Frady v. State

Decision Date30 March 2021
Docket NumberA21A0159
Citation857 S.E.2d 260,359 Ga.App. 255
CourtGeorgia Court of Appeals
Parties FRADY v. The STATE.

Banks Stubbs & McFarland, Jacob C. Stidham, for appellant.

Penny A. Penn, District Attorney, Sandra A. Partridge, Michael S. Mahoney, Assistant District Attorneys, for appellee.

McFadden, Chief Judge.

Timothy Frady appeals from his convictions for sexual offenses committed against his stepdaughter. He claims that the trial court erred in allowing evidence of prior acts of child molestation of which he was acquitted. But the fact of acquittal did not necessarily render the prior acts evidence inadmissible. Frady also claims that the court erred in limiting his closing argument. But the court did not err in prohibiting argument that was not based on evidence in the case. Frady also claims that the court gave an inappropriate jury charge. But there has been no showing of plain error in the jury charge based on an objection not raised below. So we affirm the convictions.

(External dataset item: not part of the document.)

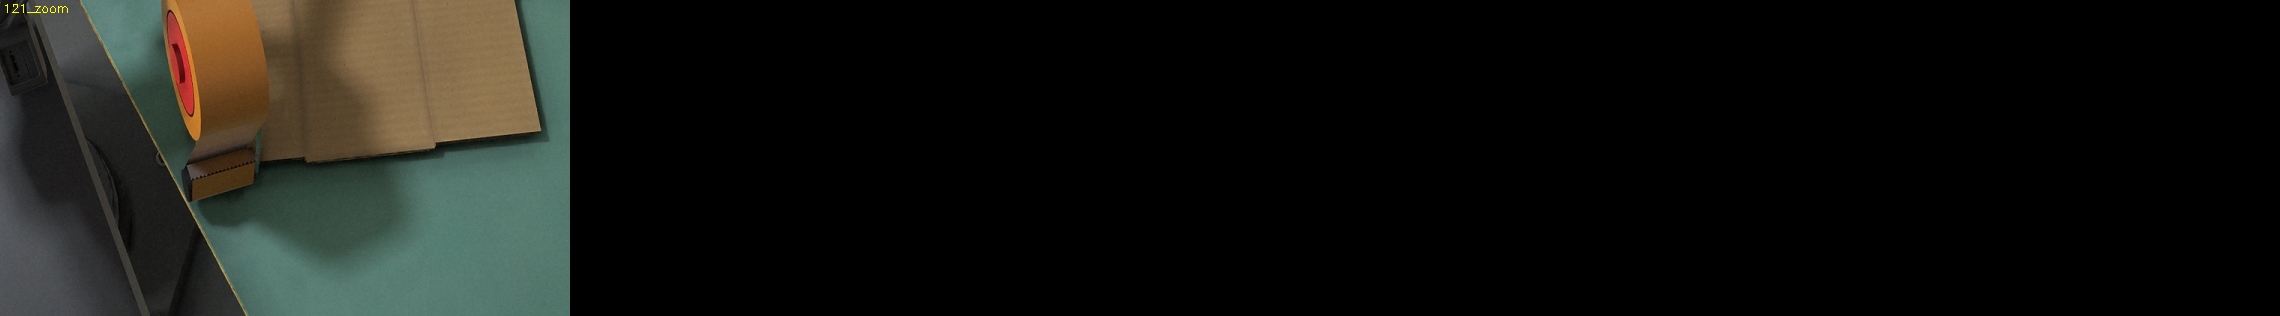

1. Facts and procedural posture.

Viewed in the light most favorable to the verdict, see Jackson v. Virginia , 443 U. S. 307, 99 S.Ct. 2781, 61 L.Ed.2d 560 (1979), the evidence shows that Frady molested his minor stepdaughter, including engaging in sexual intercourse with her. When the child was 13 years old, she disclosed the abuse to a friend and the police were called. An officer who responded to the call spoke to the victim, who told the officer about the sexual abuse by Frady.

The state charged Frady by indictment with rape, incest, and two counts of child molestation. Frady pled not guilty to the charges and was tried before a jury, which found him guilty of all counts. The trial court ruled that one of the child molestation charges merged with the rape and imposed a life sentence for rape, a concurrent 26-year sentence for incest, and a concurrent 20-year sentence for the other child molestation offenses. Frady moved for a new trial, which the trial court denied. This appeal followed.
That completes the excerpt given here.